3.2. Section 40 was intended to incentivise publishers into Royal Charter self-regulation with the goal of improving press standards and practices, while protecting publishers from exorbitant legal challenges. It is comprised of two key parts which determine which party in a civil case will pay the claimant’s costs. They are as follows:
s 40(2): publishers which subscribe to an approved regulator are not expected to pay the claimant’s costs in a legal action for defamation, intrusion into privacy or harassment, even when the publisher loses the case.
s 40(3): publishers which do not subscribe to an approved regulator are expected to pay the claimant’s costs in any such action, even when the publisher wins the case.
The above components served separate functions: the former provided a cost protection for self-regulated publishers, while the latter created a cost-shifting burden for those publishers who didn’t sign up for approved regulation. The latter came under heavy criticism, leading to the now proposed wholesale repeal of Section 40.

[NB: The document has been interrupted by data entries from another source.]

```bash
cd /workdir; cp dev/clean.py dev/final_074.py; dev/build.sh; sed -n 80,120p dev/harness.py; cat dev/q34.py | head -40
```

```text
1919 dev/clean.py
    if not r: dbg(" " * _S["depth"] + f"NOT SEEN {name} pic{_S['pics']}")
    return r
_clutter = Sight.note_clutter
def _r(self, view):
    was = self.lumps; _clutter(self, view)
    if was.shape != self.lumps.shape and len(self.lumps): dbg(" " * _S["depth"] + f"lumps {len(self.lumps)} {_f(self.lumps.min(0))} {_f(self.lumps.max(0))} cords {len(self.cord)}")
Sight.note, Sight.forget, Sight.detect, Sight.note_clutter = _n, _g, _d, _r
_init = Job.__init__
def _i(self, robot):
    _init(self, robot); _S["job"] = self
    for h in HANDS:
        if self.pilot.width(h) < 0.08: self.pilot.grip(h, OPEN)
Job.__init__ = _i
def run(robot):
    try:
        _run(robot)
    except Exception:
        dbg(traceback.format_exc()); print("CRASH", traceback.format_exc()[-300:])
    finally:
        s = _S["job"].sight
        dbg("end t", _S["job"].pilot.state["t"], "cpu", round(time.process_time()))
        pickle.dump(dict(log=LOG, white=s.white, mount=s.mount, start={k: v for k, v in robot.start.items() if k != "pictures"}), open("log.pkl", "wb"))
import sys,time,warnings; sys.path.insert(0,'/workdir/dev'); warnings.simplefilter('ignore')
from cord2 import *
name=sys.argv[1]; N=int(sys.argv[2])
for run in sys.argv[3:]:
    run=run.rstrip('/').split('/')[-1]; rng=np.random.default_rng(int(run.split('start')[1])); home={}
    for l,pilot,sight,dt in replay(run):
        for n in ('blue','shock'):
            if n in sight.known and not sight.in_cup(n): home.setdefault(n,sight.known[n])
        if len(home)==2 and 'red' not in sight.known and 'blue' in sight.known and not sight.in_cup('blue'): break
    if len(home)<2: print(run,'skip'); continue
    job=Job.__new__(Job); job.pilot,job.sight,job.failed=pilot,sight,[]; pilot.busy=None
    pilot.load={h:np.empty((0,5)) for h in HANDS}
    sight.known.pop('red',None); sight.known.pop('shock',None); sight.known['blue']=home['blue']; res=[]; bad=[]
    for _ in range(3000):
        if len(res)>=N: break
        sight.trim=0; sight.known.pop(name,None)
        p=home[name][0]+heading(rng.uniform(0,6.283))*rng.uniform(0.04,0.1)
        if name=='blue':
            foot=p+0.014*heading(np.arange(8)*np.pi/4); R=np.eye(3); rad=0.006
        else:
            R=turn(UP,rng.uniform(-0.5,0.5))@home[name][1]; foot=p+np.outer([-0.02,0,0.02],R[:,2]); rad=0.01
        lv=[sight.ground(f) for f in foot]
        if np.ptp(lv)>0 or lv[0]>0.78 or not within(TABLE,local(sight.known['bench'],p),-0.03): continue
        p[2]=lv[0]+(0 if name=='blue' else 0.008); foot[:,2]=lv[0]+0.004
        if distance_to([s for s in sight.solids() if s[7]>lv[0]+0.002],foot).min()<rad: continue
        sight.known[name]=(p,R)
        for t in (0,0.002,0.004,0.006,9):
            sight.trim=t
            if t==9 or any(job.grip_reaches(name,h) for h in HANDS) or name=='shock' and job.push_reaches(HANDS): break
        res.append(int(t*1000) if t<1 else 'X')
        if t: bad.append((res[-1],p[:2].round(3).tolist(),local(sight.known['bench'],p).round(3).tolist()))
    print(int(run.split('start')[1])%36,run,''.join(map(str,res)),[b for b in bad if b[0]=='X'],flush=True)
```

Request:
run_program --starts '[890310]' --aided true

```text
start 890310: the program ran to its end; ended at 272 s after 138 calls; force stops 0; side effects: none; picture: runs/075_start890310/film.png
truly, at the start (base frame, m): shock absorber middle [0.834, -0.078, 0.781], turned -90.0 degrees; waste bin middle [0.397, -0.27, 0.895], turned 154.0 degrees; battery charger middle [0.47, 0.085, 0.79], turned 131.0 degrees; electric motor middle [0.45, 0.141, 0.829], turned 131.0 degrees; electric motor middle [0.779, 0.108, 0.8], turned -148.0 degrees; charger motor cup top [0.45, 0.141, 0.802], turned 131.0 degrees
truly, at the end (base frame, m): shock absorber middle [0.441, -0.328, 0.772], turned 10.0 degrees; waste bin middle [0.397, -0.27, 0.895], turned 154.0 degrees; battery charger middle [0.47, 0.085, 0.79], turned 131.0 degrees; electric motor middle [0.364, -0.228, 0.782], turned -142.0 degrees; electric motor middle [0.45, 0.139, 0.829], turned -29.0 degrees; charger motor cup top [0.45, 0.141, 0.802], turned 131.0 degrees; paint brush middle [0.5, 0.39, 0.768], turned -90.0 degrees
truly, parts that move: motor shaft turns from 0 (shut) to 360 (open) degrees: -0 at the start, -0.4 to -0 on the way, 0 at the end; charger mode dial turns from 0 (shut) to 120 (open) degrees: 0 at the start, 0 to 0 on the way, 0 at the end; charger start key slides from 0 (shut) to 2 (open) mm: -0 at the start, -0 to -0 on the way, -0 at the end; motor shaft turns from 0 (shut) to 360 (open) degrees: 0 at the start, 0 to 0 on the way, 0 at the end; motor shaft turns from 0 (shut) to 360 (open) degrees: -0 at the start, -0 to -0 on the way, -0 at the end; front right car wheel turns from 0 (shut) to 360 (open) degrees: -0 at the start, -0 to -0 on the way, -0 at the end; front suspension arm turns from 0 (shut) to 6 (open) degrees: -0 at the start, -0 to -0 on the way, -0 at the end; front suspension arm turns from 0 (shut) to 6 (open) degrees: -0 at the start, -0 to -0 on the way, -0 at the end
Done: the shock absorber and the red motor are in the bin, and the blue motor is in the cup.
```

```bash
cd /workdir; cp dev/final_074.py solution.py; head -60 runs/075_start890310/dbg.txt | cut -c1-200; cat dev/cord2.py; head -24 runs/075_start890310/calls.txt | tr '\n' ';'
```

3.3. Repealing the cost protection for self-regulated publishers directly undermines the objectives set out by the Government to protect press freedom in the UK and mitigate the damaging effects of SLAPPs. It does this by exposing self-regulated publishers to greater, unnecessary legal risks that impact on their ability to operate freely as journalists in democratic society.
3.4. We suggest that by retaining the cost protection, the Government can achieve its goals of protecting the free press, while the cost-shifting burden can be repealed to not penalise those publishers that do not intend to sign up for Royal Charter self-regulation.
4.1. If the Government fully repeals Section 40 without retaining the cost protection for self-regulated publishers, then it removes the only protection and incentive in law for news publishers who voluntarily adopt self-regulation and ethical standards.
4.2. If repealed, alternative protections should be put in place to protect the industry from the anti-democratic effects of SLAPPs. Unlike the existing cost protection in law, these are not ready made. Instead of undermining this cost protection for self-regulated publishers, this bill should be used as an opportunity to require litigants to first exhaust self-regulation procedures (such as Alternative Dispute Resolution) before they can make civil claims for damages against news publishers and journalists.
5.1. SLAPPs detrimentally affect all of news publishing and deeply threaten press freedom. Smaller newsrooms and journalists are particularly exposed to civil claims by wealthy claimants as they are very often without the resource afforded by legal teams and experts to defend themselves adequately. By positively incentivising these publishers into self-regulation, the Media Bill can protect these publishers while supporting and protecting the UK’s free press. This can be achieved by preserving the cost protection for self-regulated publishers from Section 40(2) of the Crime and Courts Act 2013 rather than repealing it wholesale alongside the cost-shifting burden.
5.2. If the Government repeals the cost protection for self-regulated publishers, then alternative options could mitigate some of the chilling effects of SLAPPs while incentivising publishers into approved self-regulation, but these would need to be created from scratch.
5.3. Any moves by the Government that simultaneously preserve press freedoms and improve press standards will be hugely popular across the public. With the Media Bill, the Government has a unique opportunity to deliver on its commitments to press freedom in the UK via the mitigation of anti-democratic SLAPPs, by amending the bill to preserve the cost-protection for publishers that choose to adopt self-regulation.